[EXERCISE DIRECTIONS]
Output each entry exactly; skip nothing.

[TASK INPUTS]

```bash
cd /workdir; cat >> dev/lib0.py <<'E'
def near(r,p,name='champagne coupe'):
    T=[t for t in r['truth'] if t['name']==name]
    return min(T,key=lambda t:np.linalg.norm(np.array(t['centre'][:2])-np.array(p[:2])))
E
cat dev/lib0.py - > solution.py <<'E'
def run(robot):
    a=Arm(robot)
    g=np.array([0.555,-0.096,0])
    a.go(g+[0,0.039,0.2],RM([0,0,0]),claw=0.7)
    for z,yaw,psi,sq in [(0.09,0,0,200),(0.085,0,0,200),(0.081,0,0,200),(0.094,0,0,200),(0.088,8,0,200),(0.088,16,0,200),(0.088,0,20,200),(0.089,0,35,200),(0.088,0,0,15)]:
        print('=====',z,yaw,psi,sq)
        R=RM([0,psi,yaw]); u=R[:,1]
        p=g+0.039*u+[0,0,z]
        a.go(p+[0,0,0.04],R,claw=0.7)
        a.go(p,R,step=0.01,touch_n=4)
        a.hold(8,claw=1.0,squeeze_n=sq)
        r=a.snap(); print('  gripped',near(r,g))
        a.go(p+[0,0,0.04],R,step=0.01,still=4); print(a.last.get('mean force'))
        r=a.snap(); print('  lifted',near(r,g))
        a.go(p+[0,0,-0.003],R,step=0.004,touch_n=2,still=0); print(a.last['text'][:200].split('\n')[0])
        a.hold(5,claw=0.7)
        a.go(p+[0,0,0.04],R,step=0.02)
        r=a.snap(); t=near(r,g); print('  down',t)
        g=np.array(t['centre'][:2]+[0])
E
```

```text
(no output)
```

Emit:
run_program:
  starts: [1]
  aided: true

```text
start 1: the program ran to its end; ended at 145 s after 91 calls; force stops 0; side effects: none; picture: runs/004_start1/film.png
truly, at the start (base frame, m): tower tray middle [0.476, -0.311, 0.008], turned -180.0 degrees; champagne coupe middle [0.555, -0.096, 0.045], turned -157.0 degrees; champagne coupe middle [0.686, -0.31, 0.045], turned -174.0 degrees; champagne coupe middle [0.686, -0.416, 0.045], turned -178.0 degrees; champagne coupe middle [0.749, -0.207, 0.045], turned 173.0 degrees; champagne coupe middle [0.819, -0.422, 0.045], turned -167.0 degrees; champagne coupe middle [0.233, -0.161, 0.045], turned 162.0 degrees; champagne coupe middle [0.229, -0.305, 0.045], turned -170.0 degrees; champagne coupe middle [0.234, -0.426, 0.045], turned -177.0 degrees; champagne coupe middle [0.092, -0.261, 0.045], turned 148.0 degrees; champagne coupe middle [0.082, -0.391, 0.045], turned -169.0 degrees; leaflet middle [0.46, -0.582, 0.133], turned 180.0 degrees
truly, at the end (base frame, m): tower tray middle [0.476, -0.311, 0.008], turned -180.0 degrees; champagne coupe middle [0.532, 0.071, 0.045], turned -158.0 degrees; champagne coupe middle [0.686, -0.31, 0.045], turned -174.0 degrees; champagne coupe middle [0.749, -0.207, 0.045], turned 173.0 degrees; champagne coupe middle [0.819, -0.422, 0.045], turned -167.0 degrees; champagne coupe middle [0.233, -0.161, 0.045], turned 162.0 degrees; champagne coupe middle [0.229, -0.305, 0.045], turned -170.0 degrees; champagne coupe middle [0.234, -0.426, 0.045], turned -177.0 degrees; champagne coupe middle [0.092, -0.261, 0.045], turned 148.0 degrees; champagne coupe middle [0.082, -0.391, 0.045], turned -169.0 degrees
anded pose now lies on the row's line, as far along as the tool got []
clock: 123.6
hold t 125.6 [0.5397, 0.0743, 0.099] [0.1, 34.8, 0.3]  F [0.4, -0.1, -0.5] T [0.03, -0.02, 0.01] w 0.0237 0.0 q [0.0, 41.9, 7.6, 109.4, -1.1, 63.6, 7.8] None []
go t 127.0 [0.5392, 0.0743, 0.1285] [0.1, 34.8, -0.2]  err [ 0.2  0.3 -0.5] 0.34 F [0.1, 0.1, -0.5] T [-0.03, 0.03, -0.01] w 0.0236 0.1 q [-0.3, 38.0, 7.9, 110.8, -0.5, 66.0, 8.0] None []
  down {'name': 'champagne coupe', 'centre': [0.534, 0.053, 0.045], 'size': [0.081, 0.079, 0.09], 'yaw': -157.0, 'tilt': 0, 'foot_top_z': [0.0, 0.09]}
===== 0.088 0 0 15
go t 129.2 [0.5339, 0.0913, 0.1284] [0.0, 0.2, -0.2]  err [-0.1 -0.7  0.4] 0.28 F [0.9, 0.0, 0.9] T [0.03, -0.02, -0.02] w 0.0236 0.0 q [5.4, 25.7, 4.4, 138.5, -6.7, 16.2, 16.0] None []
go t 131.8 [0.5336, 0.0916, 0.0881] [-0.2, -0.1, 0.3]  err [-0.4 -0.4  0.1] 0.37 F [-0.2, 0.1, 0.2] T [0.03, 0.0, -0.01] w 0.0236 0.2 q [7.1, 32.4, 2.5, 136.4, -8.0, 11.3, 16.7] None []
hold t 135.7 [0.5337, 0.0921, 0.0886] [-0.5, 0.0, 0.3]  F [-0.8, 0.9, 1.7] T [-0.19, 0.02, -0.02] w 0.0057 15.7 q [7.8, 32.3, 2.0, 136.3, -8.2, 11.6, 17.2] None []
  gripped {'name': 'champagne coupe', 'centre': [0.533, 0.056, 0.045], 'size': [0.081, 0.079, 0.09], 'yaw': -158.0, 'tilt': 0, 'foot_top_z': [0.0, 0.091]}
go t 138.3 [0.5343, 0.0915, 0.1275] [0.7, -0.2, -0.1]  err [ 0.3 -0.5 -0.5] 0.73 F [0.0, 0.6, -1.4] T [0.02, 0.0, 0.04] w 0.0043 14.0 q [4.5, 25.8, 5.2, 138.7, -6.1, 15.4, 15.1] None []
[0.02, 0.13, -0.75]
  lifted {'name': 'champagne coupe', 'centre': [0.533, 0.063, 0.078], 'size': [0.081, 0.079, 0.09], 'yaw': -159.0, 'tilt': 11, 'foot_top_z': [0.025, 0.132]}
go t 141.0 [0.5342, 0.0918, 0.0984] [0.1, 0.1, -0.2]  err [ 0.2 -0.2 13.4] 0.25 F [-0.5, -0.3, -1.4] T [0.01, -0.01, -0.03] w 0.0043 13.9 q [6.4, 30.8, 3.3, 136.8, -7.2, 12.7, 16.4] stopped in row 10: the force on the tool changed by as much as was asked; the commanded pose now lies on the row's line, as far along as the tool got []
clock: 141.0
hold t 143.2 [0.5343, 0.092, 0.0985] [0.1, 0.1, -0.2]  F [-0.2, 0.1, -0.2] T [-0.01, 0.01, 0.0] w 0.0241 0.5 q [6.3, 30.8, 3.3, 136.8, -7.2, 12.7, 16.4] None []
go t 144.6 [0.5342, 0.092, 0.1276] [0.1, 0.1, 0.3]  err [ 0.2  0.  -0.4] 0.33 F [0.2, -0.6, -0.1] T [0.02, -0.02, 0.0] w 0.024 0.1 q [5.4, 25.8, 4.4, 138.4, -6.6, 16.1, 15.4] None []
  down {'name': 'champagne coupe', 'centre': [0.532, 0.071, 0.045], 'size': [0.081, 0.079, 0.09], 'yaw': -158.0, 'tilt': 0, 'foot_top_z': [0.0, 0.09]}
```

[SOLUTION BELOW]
```bash
cd /workdir; cat >> dev/lib0.py <<'E'
def near(r,p,name='champagne coupe'):
    T=[t for t in r['truth'] if t['name']==name]
    return min(T,key=lambda t:np.linalg.norm(np.array(t['centre'][:2])-np.array(p[:2])))
E
cat dev/lib0.py - > solution.py <<'E'
def run(robot):
    a=Arm(robot)
    g=np.array([0.555,-0.096,0])
    a.go(g+[0,0.039,0.2],RM([0,0,0]),claw=0.7)
    for z,yaw,psi,sq in [(0.09,0,0,200),(0.085,0,0,200),(0.081,0,0,200),(0.094,0,0,200),(0.088,8,0,200),(0.088,16,0,200),(0.088,0,20,200),(0.089,0,35,200),(0.088,0,0,15)]:
        print('=====',z,yaw,psi,sq)
        R=RM([0,psi,yaw]); u=R[:,1]
        p=g+0.039*u+[0,0,z]
        a.go(p+[0,0,0.04],R,claw=0.7)
        a.go(p,R,step=0.01,touch_n=4)
        a.hold(8,claw=1.0,squeeze_n=sq)
        r=a.snap(); print('  gripped',near(r,g))
        a.go(p+[0,0,0.04],R,step=0.01,still=4); print(a.last.get('mean force'))
        r=a.snap(); print('  lifted',near(r,g))
        a.go(p+[0,0,-0.003],R,step=0.004,touch_n=2,still=0); print(a.last['text'][:200].split('\n')[0])
        a.hold(5,claw=0.7)
        a.go(p+[0,0,0.04],R,step=0.02)
        r=a.snap(); t=near(r,g); print('  down',t)
        g=np.array(t['centre'][:2]+[0])
E
```

```text
(no output)
```

Emit:
run_program:
  starts: [1]
  aided: true

```text
start 1: the program ran to its end; ended at 145 s after 91 calls; force stops 0; side effects: none; picture: runs/004_start1/film.png
truly, at the start (base frame, m): tower tray middle [0.476, -0.311, 0.008], turned -180.0 degrees; champagne coupe middle [0.555, -0.096, 0.045], turned -157.0 degrees; champagne coupe middle [0.686, -0.31, 0.045], turned -174.0 degrees; champagne coupe middle [0.686, -0.416, 0.045], turned -178.0 degrees; champagne coupe middle [0.749, -0.207, 0.045], turned 173.0 degrees; champagne coupe middle [0.819, -0.422, 0.045], turned -167.0 degrees; champagne coupe middle [0.233, -0.161, 0.045], turned 162.0 degrees; champagne coupe middle [0.229, -0.305, 0.045], turned -170.0 degrees; champagne coupe middle [0.234, -0.426, 0.045], turned -177.0 degrees; champagne coupe middle [0.092, -0.261, 0.045], turned 148.0 degrees; champagne coupe middle [0.082, -0.391, 0.045], turned -169.0 degrees; leaflet middle [0.46, -0.582, 0.133], turned 180.0 degrees
truly, at the end (base frame, m): tower tray middle [0.476, -0.311, 0.008], turned -180.0 degrees; champagne coupe middle [0.532, 0.071, 0.045], turned -158.0 degrees; champagne coupe middle [0.686, -0.31, 0.045], turned -174.0 degrees; champagne coupe middle [0.749, -0.207, 0.045], turned 173.0 degrees; champagne coupe middle [0.819, -0.422, 0.045], turned -167.0 degrees; champagne coupe middle [0.233, -0.161, 0.045], turned 162.0 degrees; champagne coupe middle [0.229, -0.305, 0.045], turned -170.0 degrees; champagne coupe middle [0.234, -0.426, 0.045], turned -177.0 degrees; champagne coupe middle [0.092, -0.261, 0.045], turned 148.0 degrees; champagne coupe middle [0.082, -0.391, 0.045], turned -169.0 degrees
anded pose now lies on the row's line, as far along as the tool got []
clock: 123.6
hold t 125.6 [0.5397, 0.0743, 0.099] [0.1, 34.8, 0.3]  F [0.4, -0.1, -0.5] T [0.03, -0.02, 0.01] w 0.0237 0.0 q [0.0, 41.9, 7.6, 109.4, -1.1, 63.6, 7.8] None []
go t 127.0 [0.5392, 0.0743, 0.1285] [0.1, 34.8, -0.2]  err [ 0.2  0.3 -0.5] 0.34 F [0.1, 0.1, -0.5] T [-0.03, 0.03, -0.01] w 0.0236 0.1 q [-0.3, 38.0, 7.9, 110.8, -0.5, 66.0, 8.0] None []
  down {'name': 'champagne coupe', 'centre': [0.534, 0.053, 0.045], 'size': [0.081, 0.079, 0.09], 'yaw': -157.0, 'tilt': 0, 'foot_top_z': [0.0, 0.09]}
===== 0.088 0 0 15
go t 129.2 [0.5339, 0.0913, 0.1284] [0.0, 0.2, -0.2]  err [-0.1 -0.7  0.4] 0.28 F [0.9, 0.0, 0.9] T [0.03, -0.02, -0.02] w 0.0236 0.0 q [5.4, 25.7, 4.4, 138.5, -6.7, 16.2, 16.0] None []
go t 131.8 [0.5336, 0.0916, 0.0881] [-0.2, -0.1, 0.3]  err [-0.4 -0.4  0.1] 0.37 F [-0.2, 0.1, 0.2] T [0.03, 0.0, -0.01] w 0.0236 0.2 q [7.1, 32.4, 2.5, 136.4, -8.0, 11.3, 16.7] None []
hold t 135.7 [0.5337, 0.0921, 0.0886] [-0.5, 0.0, 0.3]  F [-0.8, 0.9, 1.7] T [-0.19, 0.02, -0.02] w 0.0057 15.7 q [7.8, 32.3, 2.0, 136.3, -8.2, 11.6, 17.2] None []
  gripped {'name': 'champagne coupe', 'centre': [0.533, 0.056, 0.045], 'size': [0.081, 0.079, 0.09], 'yaw': -158.0, 'tilt': 0, 'foot_top_z': [0.0, 0.091]}
go t 138.3 [0.5343, 0.0915, 0.1275] [0.7, -0.2, -0.1]  err [ 0.3 -0.5 -0.5] 0.73 F [0.0, 0.6, -1.4] T [0.02, 0.0, 0.04] w 0.0043 14.0 q [4.5, 25.8, 5.2, 138.7, -6.1, 15.4, 15.1] None []
[0.02, 0.13, -0.75]
  lifted {'name': 'champagne coupe', 'centre': [0.533, 0.063, 0.078], 'size': [0.081, 0.079, 0.09], 'yaw': -159.0, 'tilt': 11, 'foot_top_z': [0.025, 0.132]}
go t 141.0 [0.5342, 0.0918, 0.0984] [0.1, 0.1, -0.2]  err [ 0.2 -0.2 13.4] 0.25 F [-0.5, -0.3, -1.4] T [0.01, -0.01, -0.03] w 0.0043 13.9 q [6.4, 30.8, 3.3, 136.8, -7.2, 12.7, 16.4] stopped in row 10: the force on the tool changed by as much as was asked; the commanded pose now lies on the row's line, as far along as the tool got []
clock: 141.0
hold t 143.2 [0.5343, 0.092, 0.0985] [0.1, 0.1, -0.2]  F [-0.2, 0.1, -0.2] T [-0.01, 0.01, 0.0] w 0.0241 0.5 q [6.3, 30.8, 3.3, 136.8, -7.2, 12.7, 16.4] None []
go t 144.6 [0.5342, 0.092, 0.1276] [0.1, 0.1, 0.3]  err [ 0.2  0.  -0.4] 0.33 F [0.2, -0.6, -0.1] T [0.02, -0.02, 0.0] w 0.024 0.1 q [5.4, 25.8, 4.4, 138.4, -6.6, 16.1, 15.4] None []
  down {'name': 'champagne coupe', 'centre': [0.532, 0.071, 0.045], 'size': [0.081, 0.079, 0.09], 'yaw': -158.0, 'tilt': 0, 'foot_top_z': [0.0, 0.09]}
```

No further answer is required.